Fool had seen them take people from the street for infractions of minor rules, things buried in the pages of the new Guide that Fool managed to find reference to only after searching carefully. People had been vanished for things like walking in front of a demon without acknowledging it or wearing the wrong type of clothing for that day or showing disrespect by having a dirty face or hands, for the infringement of rules that they didn’t even know existed. Where before the people of Hell had feared its lack of justice, the violence that came and went without check, now they feared the laws themselves.
Fool wasn’t even sure what the Evidence Men were, demons or something else. Certainly, they were solid when they needed to be, but he had heard stories of them leaning out of the shadows, emerging from thick walls or closed doorways, and grasping people, leaning back and vanishing and taking the person with them. Were they ghosts, or something between ghost and demon? He supposed it didn’t matter, not really; they were real, actual, whether or not they were solid all the time.
There were two of them today, dragging a semi-conscious human between them. It was a man, his hair hanging down in front of his face and blood seeping from an ugly gash that ran across his scalp. A flap of skin hung down, revealing the white and pink fleck of bloodied bone. They dragged the man before Fool and looked at him expectantly.
‘What?’ asked Fool.
‘Did it,’ one said, its voice liquid through blood and spittle and tusk.
‘Did what?’
‘This,’ said the thing, jerking its head in a tight circle to indicate the dead flesh scattered around them.

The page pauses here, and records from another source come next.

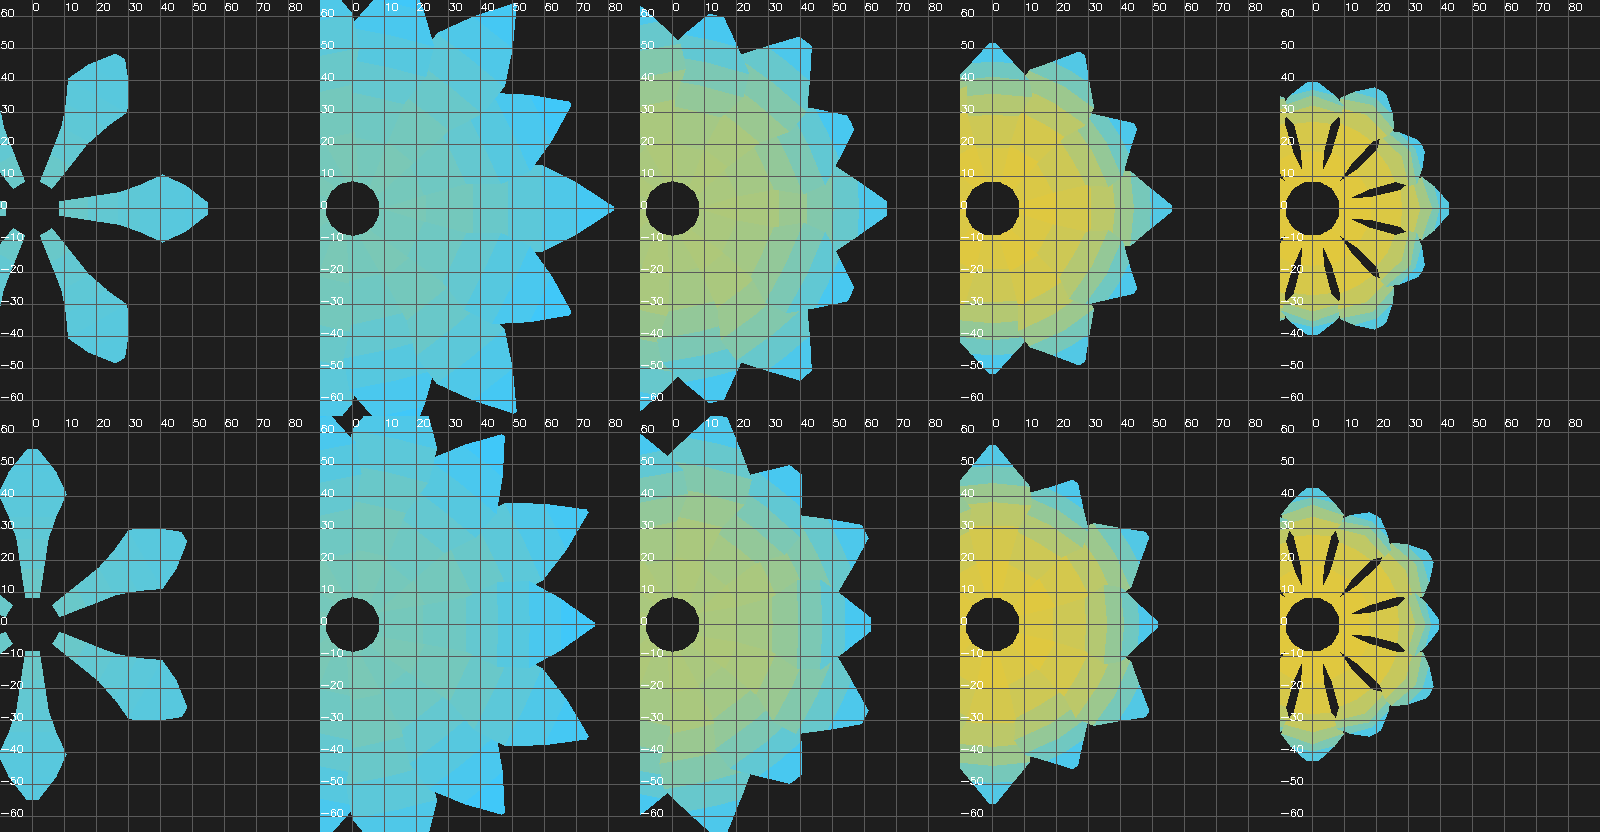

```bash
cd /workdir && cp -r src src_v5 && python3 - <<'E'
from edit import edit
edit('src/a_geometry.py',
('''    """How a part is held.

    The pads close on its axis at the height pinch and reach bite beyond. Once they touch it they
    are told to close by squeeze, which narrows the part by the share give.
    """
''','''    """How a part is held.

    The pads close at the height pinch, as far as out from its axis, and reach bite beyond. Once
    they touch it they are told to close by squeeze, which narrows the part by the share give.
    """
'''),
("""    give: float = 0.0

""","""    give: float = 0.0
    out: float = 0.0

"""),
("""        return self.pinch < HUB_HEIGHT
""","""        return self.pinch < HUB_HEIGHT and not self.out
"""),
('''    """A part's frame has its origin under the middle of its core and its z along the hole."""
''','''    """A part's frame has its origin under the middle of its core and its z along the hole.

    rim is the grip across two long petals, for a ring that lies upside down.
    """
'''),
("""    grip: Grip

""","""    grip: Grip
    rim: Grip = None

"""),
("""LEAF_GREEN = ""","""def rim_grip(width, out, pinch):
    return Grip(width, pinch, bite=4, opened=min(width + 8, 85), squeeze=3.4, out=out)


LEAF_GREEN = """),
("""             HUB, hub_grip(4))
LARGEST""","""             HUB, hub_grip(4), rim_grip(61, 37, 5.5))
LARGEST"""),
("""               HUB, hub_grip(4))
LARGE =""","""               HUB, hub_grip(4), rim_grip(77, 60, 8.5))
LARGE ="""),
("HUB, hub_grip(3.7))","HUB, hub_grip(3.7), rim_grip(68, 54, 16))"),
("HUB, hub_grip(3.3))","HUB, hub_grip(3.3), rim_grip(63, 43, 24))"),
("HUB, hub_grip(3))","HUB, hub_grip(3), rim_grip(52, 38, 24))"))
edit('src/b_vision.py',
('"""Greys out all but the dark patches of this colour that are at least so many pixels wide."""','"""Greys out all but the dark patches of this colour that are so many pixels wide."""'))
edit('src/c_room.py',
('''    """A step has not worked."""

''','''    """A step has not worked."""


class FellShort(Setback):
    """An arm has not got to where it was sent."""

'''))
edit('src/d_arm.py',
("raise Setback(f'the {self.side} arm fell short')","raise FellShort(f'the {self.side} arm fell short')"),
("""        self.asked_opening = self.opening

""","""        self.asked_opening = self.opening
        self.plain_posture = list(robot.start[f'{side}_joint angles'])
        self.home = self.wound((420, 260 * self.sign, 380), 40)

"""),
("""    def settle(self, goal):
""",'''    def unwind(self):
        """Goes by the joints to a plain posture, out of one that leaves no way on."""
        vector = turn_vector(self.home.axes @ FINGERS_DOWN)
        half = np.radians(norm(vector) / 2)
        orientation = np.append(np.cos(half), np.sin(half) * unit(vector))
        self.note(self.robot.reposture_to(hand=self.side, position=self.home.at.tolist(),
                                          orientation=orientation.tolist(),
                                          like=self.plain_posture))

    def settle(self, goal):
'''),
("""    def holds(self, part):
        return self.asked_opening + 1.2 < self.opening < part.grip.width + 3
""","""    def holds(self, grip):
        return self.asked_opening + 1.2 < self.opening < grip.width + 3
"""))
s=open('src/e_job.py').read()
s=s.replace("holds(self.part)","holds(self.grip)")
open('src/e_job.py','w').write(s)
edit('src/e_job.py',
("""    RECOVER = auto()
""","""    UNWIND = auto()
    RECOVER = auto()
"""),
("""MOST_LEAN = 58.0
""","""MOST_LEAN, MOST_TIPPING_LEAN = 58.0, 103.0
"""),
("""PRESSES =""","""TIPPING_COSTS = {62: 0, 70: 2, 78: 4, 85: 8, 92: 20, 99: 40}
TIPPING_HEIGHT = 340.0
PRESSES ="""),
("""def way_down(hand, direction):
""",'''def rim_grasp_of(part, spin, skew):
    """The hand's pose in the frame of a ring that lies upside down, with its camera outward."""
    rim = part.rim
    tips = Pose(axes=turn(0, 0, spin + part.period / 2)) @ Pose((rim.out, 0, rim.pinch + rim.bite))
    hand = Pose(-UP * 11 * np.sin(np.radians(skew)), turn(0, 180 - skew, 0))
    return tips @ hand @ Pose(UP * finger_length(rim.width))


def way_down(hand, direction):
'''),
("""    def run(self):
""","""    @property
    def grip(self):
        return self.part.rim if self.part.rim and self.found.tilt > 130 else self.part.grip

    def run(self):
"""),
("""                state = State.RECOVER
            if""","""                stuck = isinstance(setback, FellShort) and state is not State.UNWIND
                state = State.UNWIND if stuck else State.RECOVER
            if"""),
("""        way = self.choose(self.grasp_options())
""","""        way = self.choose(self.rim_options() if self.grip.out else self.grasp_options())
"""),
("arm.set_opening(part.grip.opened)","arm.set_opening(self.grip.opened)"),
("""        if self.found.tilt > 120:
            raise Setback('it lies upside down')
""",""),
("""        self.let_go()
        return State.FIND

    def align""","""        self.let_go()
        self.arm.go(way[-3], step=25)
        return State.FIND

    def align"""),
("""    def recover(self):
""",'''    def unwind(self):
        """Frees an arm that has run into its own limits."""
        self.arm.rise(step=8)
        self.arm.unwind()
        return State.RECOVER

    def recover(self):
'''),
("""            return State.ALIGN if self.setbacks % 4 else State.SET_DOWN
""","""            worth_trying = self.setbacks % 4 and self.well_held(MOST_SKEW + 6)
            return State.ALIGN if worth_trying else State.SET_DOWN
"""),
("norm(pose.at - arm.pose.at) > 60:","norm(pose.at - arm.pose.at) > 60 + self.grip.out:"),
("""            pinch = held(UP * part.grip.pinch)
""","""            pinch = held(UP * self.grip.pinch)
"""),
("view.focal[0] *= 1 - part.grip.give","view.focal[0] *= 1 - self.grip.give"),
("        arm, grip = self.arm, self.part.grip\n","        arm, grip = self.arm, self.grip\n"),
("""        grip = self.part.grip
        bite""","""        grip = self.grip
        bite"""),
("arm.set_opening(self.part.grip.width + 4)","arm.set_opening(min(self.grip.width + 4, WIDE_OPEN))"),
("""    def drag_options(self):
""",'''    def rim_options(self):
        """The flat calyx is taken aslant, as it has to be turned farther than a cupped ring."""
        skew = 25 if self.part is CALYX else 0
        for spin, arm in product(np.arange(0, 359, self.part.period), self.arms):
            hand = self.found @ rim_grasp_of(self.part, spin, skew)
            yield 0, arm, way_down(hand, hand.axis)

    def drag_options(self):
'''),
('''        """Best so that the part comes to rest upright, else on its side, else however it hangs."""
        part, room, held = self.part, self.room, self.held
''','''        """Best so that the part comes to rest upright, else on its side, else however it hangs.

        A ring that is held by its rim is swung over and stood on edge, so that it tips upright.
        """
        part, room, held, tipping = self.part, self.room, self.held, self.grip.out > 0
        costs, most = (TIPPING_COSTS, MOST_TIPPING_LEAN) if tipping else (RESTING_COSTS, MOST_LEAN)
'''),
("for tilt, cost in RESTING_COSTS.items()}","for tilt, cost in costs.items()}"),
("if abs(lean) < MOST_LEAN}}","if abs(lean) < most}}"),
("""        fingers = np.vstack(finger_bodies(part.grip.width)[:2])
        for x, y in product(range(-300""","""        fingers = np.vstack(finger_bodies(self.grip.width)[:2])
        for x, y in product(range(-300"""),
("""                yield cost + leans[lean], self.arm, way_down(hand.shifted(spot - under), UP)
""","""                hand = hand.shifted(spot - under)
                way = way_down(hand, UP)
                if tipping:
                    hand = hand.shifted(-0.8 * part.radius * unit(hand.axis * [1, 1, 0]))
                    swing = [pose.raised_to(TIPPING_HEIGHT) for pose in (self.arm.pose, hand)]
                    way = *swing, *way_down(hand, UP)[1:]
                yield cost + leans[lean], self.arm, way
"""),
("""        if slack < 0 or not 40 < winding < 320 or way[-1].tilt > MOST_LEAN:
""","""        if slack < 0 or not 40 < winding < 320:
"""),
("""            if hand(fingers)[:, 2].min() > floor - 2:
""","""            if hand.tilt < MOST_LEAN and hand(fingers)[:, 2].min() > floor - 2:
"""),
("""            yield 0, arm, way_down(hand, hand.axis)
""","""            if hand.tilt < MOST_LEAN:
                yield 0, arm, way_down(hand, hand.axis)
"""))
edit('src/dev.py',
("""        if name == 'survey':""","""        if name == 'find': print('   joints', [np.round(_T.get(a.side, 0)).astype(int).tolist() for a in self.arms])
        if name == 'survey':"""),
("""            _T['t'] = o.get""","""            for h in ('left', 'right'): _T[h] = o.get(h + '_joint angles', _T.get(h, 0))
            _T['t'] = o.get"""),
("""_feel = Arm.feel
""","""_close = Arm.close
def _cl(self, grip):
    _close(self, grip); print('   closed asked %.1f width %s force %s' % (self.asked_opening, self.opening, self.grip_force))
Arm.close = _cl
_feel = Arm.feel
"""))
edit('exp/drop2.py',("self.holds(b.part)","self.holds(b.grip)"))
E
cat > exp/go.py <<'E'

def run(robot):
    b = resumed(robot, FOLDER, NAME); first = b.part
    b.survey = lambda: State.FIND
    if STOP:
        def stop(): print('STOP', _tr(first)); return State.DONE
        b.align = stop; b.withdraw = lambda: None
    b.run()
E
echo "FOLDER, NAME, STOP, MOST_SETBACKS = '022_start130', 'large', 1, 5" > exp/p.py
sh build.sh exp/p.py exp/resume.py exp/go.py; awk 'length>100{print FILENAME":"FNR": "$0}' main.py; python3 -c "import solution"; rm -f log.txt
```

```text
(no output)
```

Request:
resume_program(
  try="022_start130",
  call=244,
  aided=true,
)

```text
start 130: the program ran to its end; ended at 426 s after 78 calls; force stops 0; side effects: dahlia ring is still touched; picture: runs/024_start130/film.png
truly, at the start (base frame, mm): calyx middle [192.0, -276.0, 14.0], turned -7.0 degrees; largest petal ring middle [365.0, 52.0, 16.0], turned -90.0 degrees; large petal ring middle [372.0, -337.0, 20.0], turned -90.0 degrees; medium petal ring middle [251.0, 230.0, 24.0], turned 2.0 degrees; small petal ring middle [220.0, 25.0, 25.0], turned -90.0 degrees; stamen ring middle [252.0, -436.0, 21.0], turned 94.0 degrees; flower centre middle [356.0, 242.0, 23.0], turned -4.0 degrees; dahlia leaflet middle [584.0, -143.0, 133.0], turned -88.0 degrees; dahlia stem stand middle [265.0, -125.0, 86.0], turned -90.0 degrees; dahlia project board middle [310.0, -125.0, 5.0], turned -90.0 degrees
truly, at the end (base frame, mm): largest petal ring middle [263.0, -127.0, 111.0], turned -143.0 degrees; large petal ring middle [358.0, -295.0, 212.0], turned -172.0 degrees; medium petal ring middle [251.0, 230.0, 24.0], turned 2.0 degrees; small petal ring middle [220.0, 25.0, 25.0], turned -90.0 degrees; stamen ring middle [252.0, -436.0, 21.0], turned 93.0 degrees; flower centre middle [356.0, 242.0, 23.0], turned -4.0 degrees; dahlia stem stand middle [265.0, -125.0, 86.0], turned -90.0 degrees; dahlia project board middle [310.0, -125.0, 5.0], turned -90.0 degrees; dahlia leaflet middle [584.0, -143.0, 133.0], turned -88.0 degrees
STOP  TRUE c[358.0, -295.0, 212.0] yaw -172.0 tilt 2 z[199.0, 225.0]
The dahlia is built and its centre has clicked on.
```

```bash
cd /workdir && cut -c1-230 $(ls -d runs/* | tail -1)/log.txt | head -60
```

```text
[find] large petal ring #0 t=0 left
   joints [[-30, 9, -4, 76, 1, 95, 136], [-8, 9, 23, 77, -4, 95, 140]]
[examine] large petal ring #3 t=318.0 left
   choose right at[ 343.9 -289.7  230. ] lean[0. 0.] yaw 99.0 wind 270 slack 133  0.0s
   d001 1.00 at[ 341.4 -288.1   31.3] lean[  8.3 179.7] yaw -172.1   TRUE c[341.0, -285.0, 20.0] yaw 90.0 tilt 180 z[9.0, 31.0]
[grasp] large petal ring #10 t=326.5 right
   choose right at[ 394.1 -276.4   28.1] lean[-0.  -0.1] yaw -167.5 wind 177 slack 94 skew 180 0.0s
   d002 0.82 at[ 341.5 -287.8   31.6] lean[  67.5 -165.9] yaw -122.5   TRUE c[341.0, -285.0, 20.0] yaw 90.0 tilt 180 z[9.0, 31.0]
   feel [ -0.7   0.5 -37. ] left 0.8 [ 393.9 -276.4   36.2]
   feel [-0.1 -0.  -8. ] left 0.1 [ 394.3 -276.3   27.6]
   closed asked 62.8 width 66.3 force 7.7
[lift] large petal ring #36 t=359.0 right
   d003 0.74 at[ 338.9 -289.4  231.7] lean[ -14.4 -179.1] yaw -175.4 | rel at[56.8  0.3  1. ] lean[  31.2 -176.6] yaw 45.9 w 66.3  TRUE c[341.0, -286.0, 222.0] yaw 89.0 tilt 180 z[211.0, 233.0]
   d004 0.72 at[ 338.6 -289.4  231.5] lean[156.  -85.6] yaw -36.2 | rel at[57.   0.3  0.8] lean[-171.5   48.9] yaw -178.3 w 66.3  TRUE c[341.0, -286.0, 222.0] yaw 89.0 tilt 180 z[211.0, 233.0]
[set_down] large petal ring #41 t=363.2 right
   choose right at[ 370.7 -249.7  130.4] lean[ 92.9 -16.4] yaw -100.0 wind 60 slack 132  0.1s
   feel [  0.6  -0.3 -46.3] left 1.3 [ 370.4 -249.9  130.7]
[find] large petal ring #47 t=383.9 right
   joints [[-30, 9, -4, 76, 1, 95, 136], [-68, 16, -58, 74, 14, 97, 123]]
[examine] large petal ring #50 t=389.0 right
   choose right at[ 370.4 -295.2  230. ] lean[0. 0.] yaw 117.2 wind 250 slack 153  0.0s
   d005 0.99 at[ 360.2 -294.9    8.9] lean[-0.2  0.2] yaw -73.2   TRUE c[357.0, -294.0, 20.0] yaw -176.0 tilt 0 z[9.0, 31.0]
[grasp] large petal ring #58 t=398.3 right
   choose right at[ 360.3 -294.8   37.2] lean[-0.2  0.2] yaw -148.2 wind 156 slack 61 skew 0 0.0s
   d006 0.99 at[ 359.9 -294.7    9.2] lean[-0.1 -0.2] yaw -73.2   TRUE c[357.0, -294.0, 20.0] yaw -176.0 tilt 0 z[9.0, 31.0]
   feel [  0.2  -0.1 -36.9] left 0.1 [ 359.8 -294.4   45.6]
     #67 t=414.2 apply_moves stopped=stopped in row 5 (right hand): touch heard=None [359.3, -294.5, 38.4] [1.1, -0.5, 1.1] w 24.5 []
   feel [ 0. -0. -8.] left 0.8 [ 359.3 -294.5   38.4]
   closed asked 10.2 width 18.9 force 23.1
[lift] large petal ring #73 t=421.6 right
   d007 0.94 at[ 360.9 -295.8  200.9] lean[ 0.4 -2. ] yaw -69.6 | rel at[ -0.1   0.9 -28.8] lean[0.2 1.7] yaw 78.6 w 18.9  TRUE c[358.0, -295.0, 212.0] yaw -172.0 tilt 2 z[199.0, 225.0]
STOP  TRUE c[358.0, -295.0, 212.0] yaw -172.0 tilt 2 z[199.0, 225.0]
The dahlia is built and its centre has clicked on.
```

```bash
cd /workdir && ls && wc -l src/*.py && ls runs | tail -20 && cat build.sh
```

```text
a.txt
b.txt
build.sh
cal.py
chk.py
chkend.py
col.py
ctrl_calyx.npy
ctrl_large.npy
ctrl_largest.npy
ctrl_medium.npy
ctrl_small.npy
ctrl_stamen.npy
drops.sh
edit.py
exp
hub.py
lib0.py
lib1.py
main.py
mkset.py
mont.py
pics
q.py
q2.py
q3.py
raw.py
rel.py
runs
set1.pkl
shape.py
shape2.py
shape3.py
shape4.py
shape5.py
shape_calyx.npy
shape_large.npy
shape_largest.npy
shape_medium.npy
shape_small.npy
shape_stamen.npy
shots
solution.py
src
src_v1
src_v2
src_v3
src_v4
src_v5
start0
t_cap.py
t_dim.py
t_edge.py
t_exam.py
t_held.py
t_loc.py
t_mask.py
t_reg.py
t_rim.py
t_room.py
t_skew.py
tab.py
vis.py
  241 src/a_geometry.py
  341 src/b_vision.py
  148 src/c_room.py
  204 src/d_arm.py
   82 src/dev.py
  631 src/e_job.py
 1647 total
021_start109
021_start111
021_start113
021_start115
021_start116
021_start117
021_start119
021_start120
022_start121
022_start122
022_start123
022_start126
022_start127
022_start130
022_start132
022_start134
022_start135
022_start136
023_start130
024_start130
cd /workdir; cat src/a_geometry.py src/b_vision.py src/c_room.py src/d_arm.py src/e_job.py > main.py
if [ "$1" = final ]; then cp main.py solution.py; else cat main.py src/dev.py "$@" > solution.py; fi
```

‘No, this was done by something that wasn’t human. Besides, there were lots of attackers, not one man,’ said Fool and pointed at the piled dead at the rear of the room. ‘And a man couldn’t do this.’
‘Not alone?’ said the Evidence Man, and turned back to the drooping human still held tight in its grasp. It leaned in so that its face was close to the man’s head and said, ‘Who?’
The man mumbled, tried to raise his head, lifting a face that was battered and swollen to his questioner. One of his eyes was a protruding, angry swollen bulge that wept blood.